5: No soil at all 4: Slightly soiled, but no actual damage 3: Slightly soiled, there is concern about the actual harm 2: There is a soil dirt, there is an actual harm 1: Many soil dirt, the actual harm Yes <Press life>
The number of prints on which 50% halftone dots were not reproduced was evaluated visually.

  The larger the number, the higher the printing durability and the better.

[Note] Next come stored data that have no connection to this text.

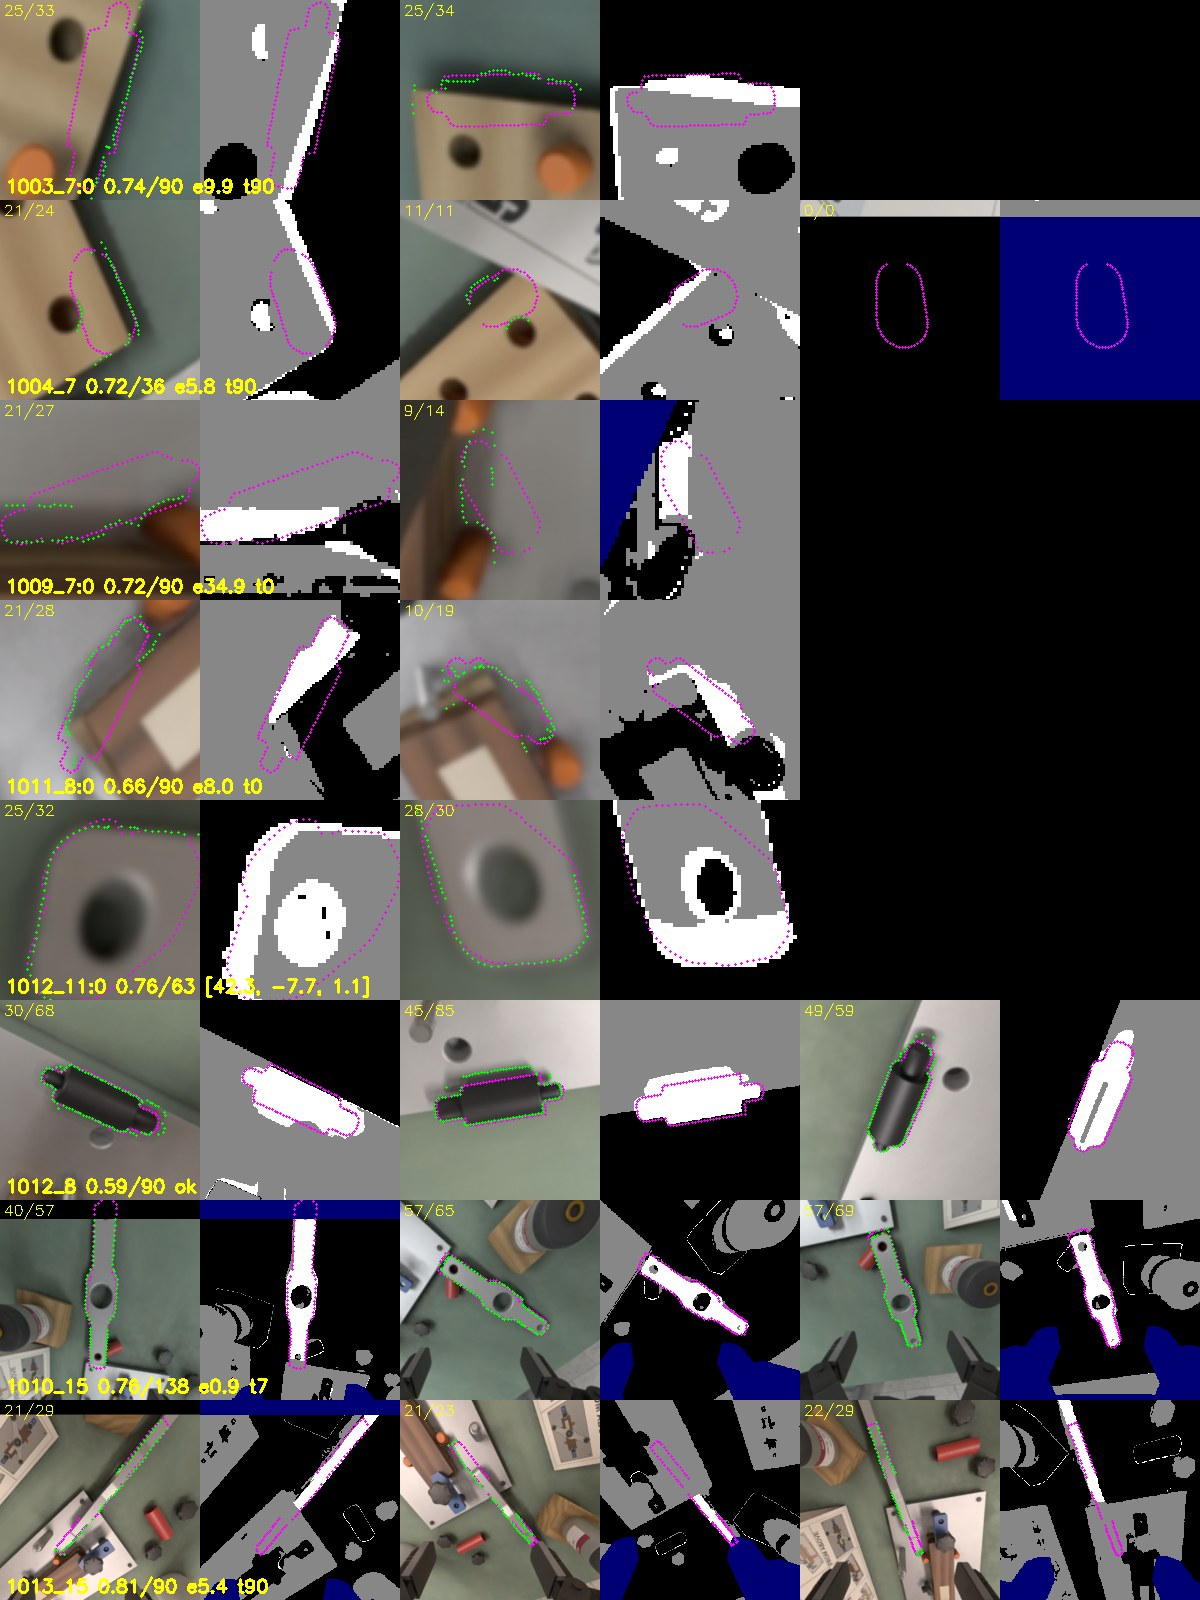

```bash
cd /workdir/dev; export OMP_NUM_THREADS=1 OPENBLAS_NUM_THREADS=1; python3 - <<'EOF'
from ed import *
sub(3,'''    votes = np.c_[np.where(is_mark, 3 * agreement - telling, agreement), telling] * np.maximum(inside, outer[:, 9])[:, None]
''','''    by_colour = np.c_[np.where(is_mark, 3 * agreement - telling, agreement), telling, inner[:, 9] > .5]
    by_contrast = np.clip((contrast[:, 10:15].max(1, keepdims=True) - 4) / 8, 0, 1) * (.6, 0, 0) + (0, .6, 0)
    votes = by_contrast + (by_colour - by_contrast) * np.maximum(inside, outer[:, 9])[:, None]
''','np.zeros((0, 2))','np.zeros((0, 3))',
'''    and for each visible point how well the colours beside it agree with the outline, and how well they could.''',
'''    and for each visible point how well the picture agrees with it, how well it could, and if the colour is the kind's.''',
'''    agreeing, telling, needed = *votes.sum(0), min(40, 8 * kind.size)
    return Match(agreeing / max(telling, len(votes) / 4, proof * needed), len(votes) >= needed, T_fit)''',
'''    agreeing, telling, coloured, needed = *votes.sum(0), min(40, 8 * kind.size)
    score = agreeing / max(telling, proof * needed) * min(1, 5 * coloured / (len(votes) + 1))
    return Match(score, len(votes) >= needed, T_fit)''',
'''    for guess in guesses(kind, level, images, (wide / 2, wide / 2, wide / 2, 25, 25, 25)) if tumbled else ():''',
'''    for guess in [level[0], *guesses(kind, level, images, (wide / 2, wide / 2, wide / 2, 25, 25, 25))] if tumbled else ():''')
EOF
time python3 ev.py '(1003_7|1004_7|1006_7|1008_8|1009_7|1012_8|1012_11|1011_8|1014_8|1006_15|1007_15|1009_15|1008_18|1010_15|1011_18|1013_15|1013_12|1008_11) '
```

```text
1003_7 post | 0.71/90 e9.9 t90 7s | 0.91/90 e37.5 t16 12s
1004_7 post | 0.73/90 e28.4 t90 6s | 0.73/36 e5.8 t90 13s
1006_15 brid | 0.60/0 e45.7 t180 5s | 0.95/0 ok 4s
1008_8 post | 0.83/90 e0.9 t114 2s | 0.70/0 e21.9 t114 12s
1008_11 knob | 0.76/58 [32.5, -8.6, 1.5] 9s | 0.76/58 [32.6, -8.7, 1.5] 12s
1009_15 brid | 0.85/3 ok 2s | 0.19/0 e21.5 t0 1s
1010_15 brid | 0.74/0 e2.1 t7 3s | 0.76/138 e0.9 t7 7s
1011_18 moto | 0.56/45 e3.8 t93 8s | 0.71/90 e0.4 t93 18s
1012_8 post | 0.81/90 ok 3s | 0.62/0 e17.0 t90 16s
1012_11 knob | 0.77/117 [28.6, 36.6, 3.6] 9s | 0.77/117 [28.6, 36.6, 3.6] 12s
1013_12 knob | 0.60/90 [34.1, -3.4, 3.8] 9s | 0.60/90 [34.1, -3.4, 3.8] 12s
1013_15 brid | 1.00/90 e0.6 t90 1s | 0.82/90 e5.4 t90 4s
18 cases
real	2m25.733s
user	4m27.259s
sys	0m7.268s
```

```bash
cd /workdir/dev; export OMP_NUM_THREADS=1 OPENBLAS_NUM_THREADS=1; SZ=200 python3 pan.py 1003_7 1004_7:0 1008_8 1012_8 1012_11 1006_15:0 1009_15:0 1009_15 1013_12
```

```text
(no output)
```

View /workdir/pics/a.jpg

  Table 3 shows the evaluation results.

  From the table, it is understood that if the conditions of the present invention are satisfied, a lithographic printing plate material having good coating properties and good performance can be obtained.

Claims (4)

A lithographic printing plate material comprising a support and a hydrophilic layer containing magnetic metal particles in order and an image forming layer in order is coated with an excess amount of hydrophilic layer coating solution on a belt-like support that is continuously conveyed. In the method for producing a lithographic printing plate material, the surface material of the bar is a non-magnetic material in the method for producing a lithographic printing plate material, in which the excess hydrophilic layer coating solution is scraped off and applied using a bar. A method for producing a plate material. 2. The method for producing a lithographic printing plate material according to claim 1, wherein the surface material is titanium or DLC (diamond-like carbon). A lithographic printing plate material produced by the method of producing a lithographic printing plate material according to claim 1 or 2. A lithographic printing plate material according to claim 3, wherein the lithographic printing plate material is subjected to laser exposure based on image information and subjected to on-press development processing for printing.